После беседы с господином Легонтовым мне совершенно расхотелось болеть, пить всякую горячую дрянь и сидеть, завернувшись в шаль, мысленно погружаясь в пучину самого мрачного отчаяния. Кажется, и Маруся не настаивала на подобном препровождении времени.
Наскоро перекусив, мы выбрали по красивой шляпке и отправились в них на Сухаревку. Ведь Миша очнулся! Шура несла корзину, в которой были бутылки с куриным бульоном и ягодным морсом, немного фруктов и какое-то чрезвычайно воздушное блюдо в мисочке. Кухарка специально приготовила его для Михаила, причем, орудуя венчиком для сбивания, она клялась, что это — легкая и полезная пища и для раненого будет в самый раз. Мы прихватили эту розовую пену с собой, но я твердо решила посоветоваться с доктором, что можно приносить раненому и предлагать в качестве угощения. Дилетанты в вопросах медицины могут навредить больному человеку, даже когда руководствуются лучшими побуждениями.

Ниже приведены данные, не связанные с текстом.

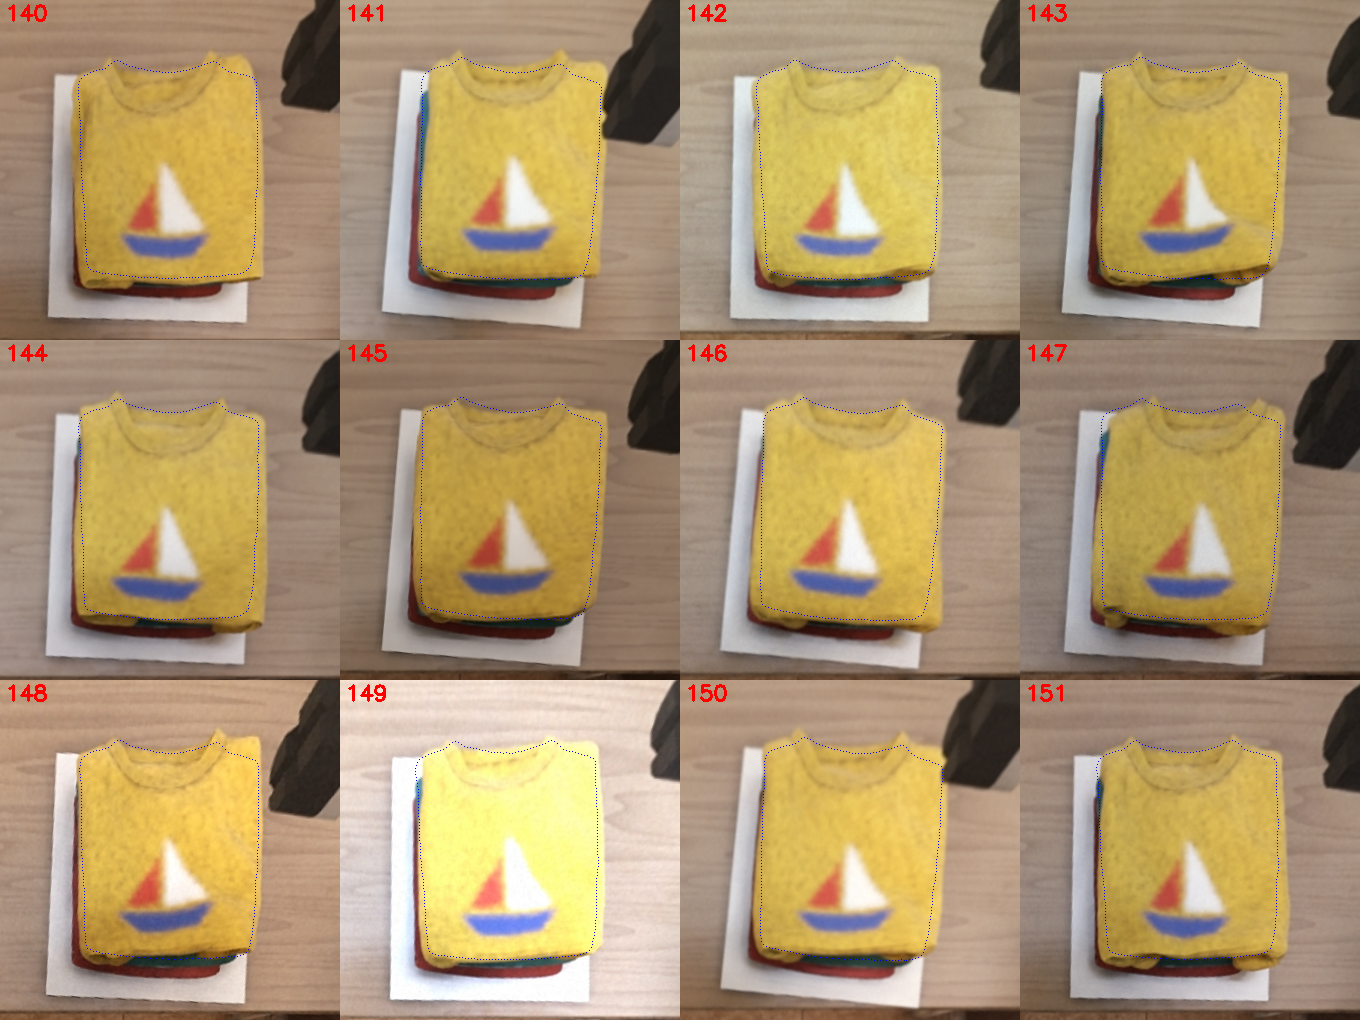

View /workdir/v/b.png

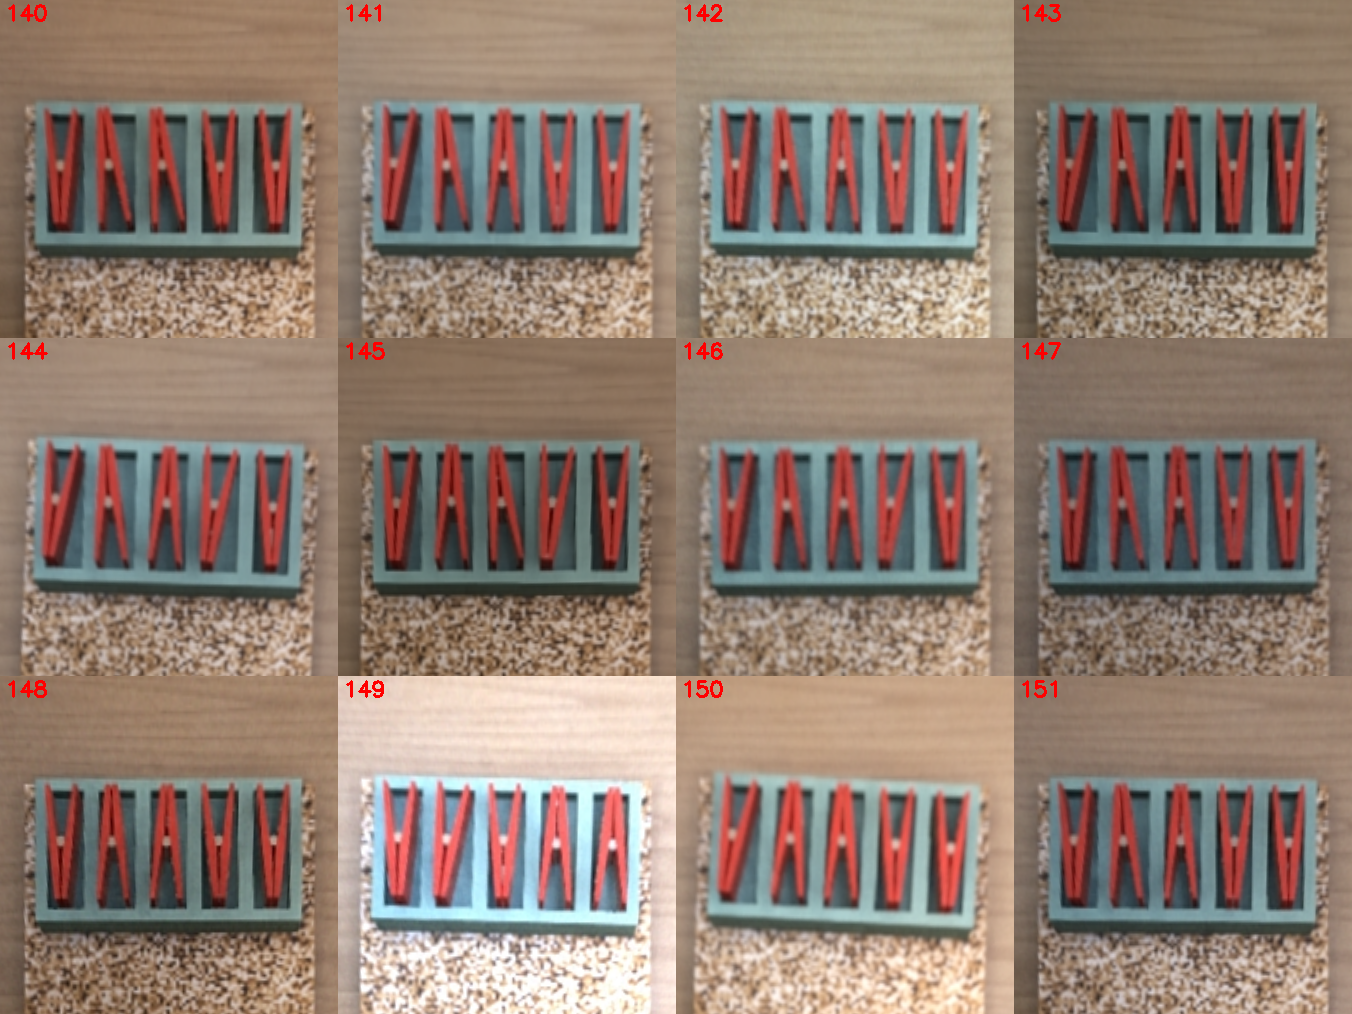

Выходя из дома, мы встретили Андрея Щербинина, шедшего к нам в гости. Узнав, что мы отправляемся в Шереметевскую больницу к Мише, он с удовольствием составил нам компанию, причем галантно освободил Шуру от ее корзины. Что, на мой взгляд, справедливо, ибо сильный и здоровый мужчина не должен безучастно смотреть, как женщина несет поклажу, даже если эта женщина — прислуга.
Михаил был в сознании и очень нам обрадовался. Выглядел он, честно признаться, неважно. Бледность его лица почти переходила в синеву, и все шрамы и оспины, нанесенные ему когда-то безжалостной болезнью, были заметны как никогда. Мише нельзя было делать резких движений, но он все же приподнялся и схватил одной рукой мою ладонь, а другой Марусину.
— Как я счастлив, что ко мне пришли две такие прекрасные, самые прекрасные в мире женщины!
Я не люблю неприкрытую лесть, но Мише, чудесным образом вернувшемуся с того света, можно было простить что угодно.
— Мне вчера было так одиноко здесь! Я мечтал вас увидеть…
— Простите, Миша, но вчера у нас было одно важное дело — мы напали на след ваших убийц.
— Неужели? И что, удалось поймать?
— Не совсем. Хотя мы попытались сделать все, что было в наших силах… Но не преуспели в этой попытке. Евгения ухитрилась скрыться, а Нафанаил… Не знаю, порадует ли вас такая весть, но Нафанаила больше нет. Отныне вы — единственный Михаил Хорватов, а человек, покушавшийся на вашу жизнь, скоро будет предан земле…
— Радоваться чужой смерти — большой грех, на такое способны только выродки. Даже если это смерть врага. Раз судьбе было угодно так распорядиться нашими жизнями, остается только молиться, чтобы Господь простил Нафанаилу его прегрешения и даровал новопреставленному рабу своему вечный покой. К тому же покушался на мою жизнь вовсе не Нафанаил…
— Неужели Варсонофий? — вскричали мы с Марусей в один голос.